GIT_REPOSITORY="${HOME}/PHY494-resources"

cd "${GIT_REPOSITORY}"
git pull

echo "Updated resources in ${GIT_REPOSITORY}"

(You create the script by (1) atom ~/bin/update_resources.sh (opens empty file if it does not exist), (2) type all the lines into the editor (or copy & paste), (3) save the file and exit the editor.)

Notes:

  • All the lines above should be in your file (first line will start with # PHY 494 and the last line will begin with echo).

  • The line starting with # is a comment: it is not a shell command and is ignored by the shell. However, adding comments to scripts is a really, really good idea!

  • The shell has variables: Some like HOME are pre-defined, others you can define yourself (GIT_REPOSITORY=...). Using all-caps is a convention that you should follow.

    The contents (value) of variables is accessed with the dollar $ sign in front of the variable name.

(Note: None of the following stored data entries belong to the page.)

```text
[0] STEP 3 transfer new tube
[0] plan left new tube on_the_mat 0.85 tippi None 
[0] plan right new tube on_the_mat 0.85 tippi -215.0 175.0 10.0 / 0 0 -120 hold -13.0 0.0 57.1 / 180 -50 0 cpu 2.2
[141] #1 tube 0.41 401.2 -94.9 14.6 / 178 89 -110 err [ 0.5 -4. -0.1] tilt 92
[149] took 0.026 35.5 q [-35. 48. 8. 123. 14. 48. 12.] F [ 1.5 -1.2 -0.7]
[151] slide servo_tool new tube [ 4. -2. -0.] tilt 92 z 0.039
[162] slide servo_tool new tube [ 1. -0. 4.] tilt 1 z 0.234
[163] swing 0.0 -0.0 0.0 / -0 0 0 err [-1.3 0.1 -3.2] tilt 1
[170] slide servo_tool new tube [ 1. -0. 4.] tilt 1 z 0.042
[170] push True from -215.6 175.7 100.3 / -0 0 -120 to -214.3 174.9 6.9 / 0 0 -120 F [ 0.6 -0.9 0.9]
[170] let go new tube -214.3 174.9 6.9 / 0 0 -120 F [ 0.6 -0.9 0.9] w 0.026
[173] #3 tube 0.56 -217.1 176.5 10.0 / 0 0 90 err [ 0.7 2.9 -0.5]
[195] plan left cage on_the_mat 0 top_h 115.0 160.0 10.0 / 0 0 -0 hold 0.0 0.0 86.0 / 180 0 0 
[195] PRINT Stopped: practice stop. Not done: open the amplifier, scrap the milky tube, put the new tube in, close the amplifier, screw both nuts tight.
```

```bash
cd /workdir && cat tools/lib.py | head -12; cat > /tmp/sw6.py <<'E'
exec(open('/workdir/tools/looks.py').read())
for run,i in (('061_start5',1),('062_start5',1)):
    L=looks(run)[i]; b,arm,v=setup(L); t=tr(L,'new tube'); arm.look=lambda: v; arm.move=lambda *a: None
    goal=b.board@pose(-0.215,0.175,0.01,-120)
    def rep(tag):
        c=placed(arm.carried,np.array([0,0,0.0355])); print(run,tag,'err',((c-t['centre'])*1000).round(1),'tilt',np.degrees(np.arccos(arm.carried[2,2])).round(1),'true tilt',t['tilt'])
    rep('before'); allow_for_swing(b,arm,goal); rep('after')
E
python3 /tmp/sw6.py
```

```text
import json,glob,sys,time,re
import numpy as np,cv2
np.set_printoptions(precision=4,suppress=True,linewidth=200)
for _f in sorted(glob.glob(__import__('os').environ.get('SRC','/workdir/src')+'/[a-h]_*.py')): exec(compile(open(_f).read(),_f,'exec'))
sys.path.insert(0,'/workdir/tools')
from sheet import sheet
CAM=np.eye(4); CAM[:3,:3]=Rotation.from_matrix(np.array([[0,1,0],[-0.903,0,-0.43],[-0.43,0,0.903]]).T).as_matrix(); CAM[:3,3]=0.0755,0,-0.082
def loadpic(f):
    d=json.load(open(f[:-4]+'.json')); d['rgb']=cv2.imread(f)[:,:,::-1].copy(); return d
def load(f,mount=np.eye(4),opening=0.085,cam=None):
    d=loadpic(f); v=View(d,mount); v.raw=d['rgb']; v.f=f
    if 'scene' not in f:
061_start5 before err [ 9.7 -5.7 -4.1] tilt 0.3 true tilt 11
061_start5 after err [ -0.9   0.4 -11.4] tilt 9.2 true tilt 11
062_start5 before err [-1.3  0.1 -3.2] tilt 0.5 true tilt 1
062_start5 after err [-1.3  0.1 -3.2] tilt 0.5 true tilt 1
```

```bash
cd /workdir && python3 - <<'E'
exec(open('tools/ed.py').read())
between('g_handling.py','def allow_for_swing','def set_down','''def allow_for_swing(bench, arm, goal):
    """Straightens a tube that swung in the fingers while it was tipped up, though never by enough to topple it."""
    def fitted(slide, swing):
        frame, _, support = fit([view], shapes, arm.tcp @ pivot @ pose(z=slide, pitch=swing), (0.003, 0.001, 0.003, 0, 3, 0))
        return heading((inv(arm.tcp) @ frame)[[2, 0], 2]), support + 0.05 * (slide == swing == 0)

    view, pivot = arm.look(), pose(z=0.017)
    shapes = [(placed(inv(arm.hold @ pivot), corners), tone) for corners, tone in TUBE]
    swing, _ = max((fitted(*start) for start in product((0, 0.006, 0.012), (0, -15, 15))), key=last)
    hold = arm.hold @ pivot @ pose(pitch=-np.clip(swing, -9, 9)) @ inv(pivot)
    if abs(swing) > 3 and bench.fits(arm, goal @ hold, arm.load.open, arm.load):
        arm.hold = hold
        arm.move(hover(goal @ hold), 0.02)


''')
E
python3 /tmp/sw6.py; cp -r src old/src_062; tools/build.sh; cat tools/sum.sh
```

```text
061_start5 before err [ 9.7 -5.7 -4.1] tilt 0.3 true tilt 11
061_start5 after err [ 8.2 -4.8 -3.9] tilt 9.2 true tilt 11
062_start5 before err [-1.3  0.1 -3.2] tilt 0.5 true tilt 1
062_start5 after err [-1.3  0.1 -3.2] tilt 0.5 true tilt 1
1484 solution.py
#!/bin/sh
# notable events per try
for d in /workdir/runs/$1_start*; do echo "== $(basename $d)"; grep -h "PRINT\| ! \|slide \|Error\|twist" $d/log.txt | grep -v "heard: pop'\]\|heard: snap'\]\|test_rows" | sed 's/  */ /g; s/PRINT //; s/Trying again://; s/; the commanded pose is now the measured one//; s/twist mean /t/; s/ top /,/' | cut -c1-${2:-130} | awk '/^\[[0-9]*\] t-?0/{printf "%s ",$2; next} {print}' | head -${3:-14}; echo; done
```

  • echo prints to the standard output (typically, the screen)

Execute the script with

bash ~/bin/update_resources.sh

It should show output similar to

Already up-to-date.
Updated resources in /Users/oliver/PHY494-resources

However, during the course of the year more data will be added to the repository and then you can just run your update command to get the data and you might see output like the following:

remote: Counting objects: 15, done.
remote: Compressing objects: 100% (10/10), done.
remote: Total 15 (delta 2), reused 15 (delta 2), pack-reused 0
Unpacking objects: 100% (15/15), done.
From https://github.com/ASU-CompMethodsPhysics-PHY494/PHY494-resources
   c3b5c04..23a4083  master     -> origin/master
Updating c3b5c04..23a4083
Fast-forward
 01_shell/bin/update_resources.sh | 8 ++++++++
 02_python/gutentag.py            | 4 ++++
 2 files changed, 12 insertions(+)
 create mode 100644 01_shell/bin/update_resources.sh
 create mode 100644 02_python/gutentag.py
Updated resources in /Users/oliver/PHY494-resources

Footnotes
  1. Upgrading nano: If you are using nano as your editor then you want to enable a few useful features including syntax highlighting. The easiest way is to download the config files as the zip file nanoconfig.zip and unpack them in your home directory (curl can be used to download a file directly instead of having to use the browser):

    cd 
    curl https://asu-compmethodsphysics-phy494.github.io/ASU-PHY494-2019/public/resources/nanoconfig.zip -O
    unzip nanoconfig.zip
    

    This should create the files ~/.nanorc (which you can edit to customize further) and the directory ~/.nano

  2. If you must need spaces then enclose the string in single or double quotes, e.g., '/c/Program Files/' or "/c/Program Files". Double quotes admit shell variable expansions, single quotes do not. Note that a tilde ~ within quotes will not expand to the home directory! 

  3. Star Wars data courtesy of SWAPI. See PHY494-auxilliary/star_wars for Python code to pull the data from SWAPI.